Hopefully the Sanyo TLS-S2500 will maintain the tradition of reliability, on the evidence so far that seems entirely possible. This is a sturdily built machine, well specified but with few frills or unnecessary gadgets. The key features are a Super VHS recording system, with the potential for high-quality video recording,  improved colour accuracy and lower noise levels. The deck has 13 recording modes, (3, 12, 24, 48, 72, 96, 120, 168, 240, 360, 480, 720 and 960 hours), and the same number of replay speeds.


The machine can record sound in the 3,12 and 24 hour modes. It has a programmable timer, that can be set to record at pre-set times every day, or on specified days. There’s also a full set of alarm record functions. When triggered the VCR will automatically switch to a pre-set (or previously set) recording mode, time and date information is logged, and the recording indexed, for rapid access during replay.


Sanyo have kept to a fairly conventional design and layout, though the centre-mounted deck mechanism is a recent innovation on surveillance VCRs.
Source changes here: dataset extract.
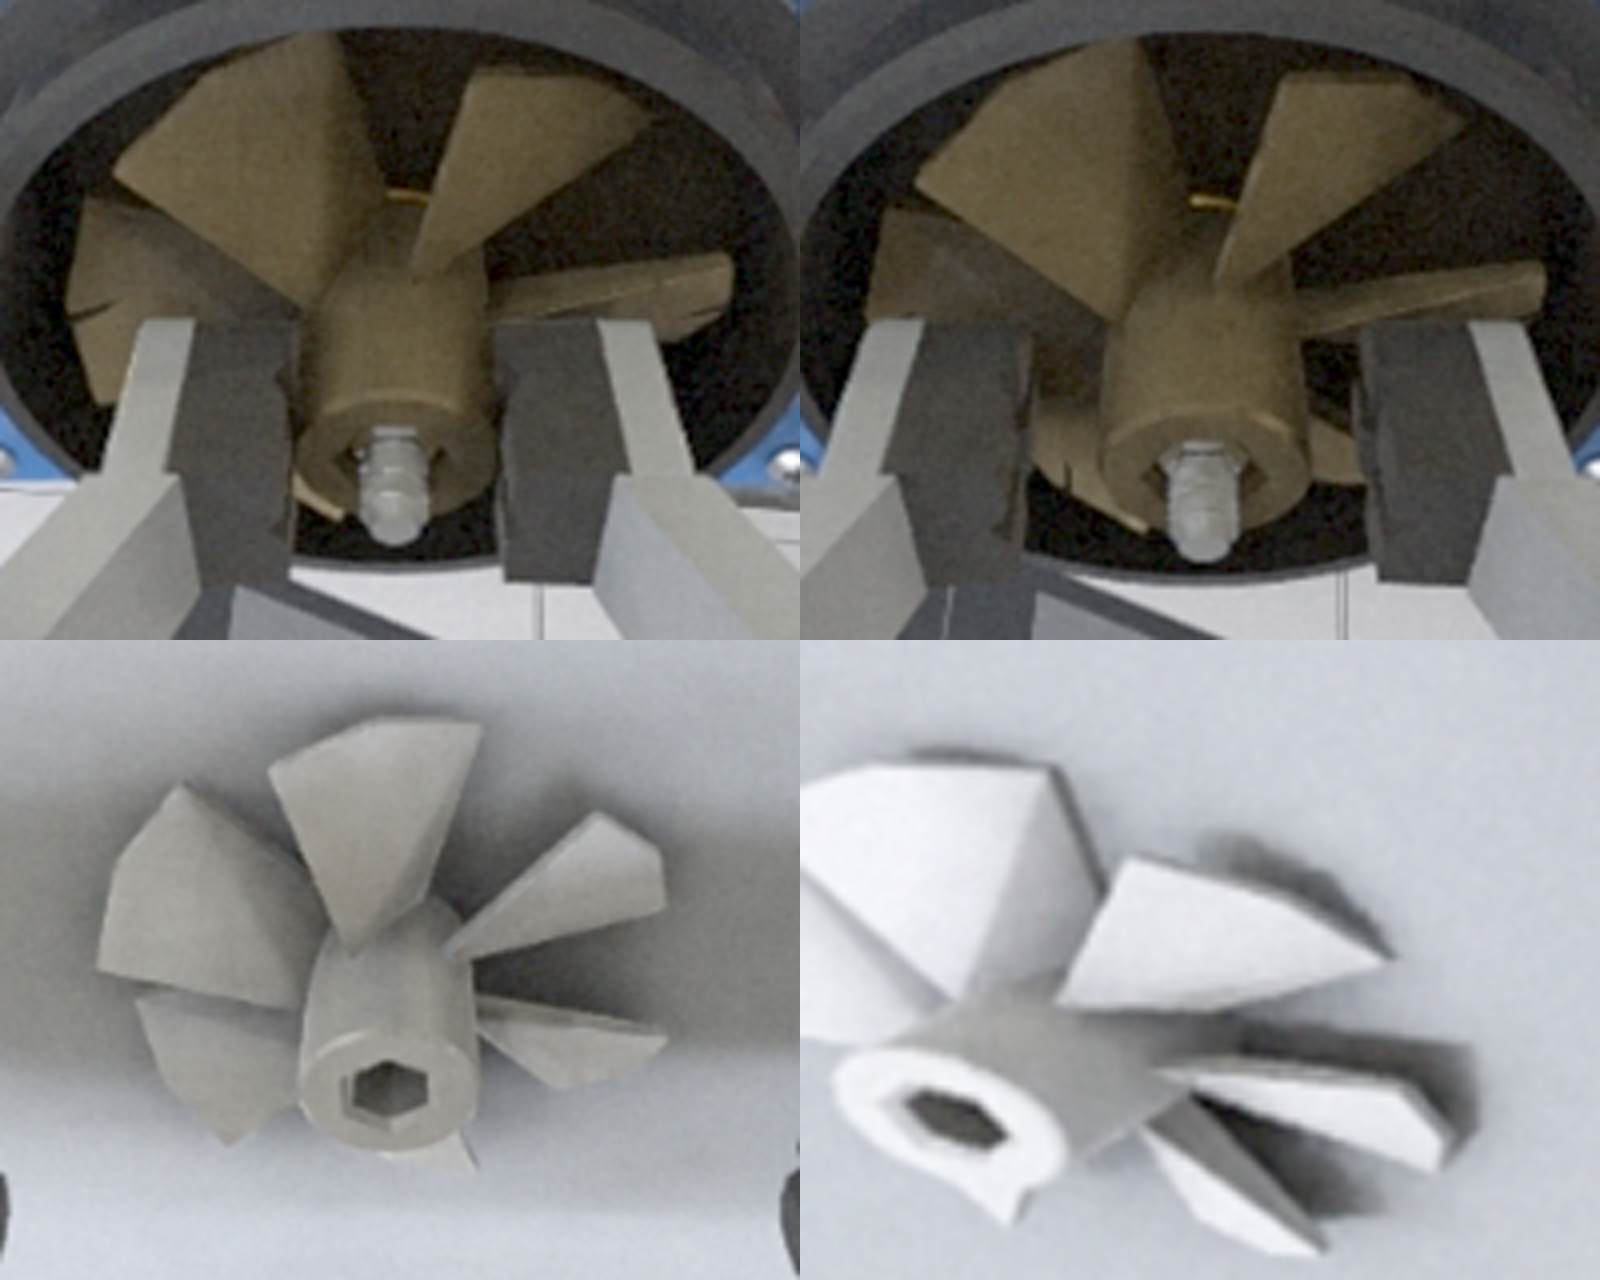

This reflects the trend on domestic video equipment, and the fact that there’s a fair amount of cross-fertilisation of mechanical and electronic components, between the two markets. The machine is housed in a two-tone cream and grey coloured case, virtually identical in size to a normal domestic VCR; it measure 420 x 99 x 344 mm and weighs in at 5.6kg.


There are two display panels, one either side of the tape hatch. The one on the left has just three LED indicators, showing  power on, repeat recording and S-VHS recording mode. The panel on the right side of the fascia contains a fluorescent display, showing elapsed time, recording duration in hours, and transport mode. Beneath both display panels there a pair of buttons, with  power on/standby and tape eject on the left,  stop and record on the right.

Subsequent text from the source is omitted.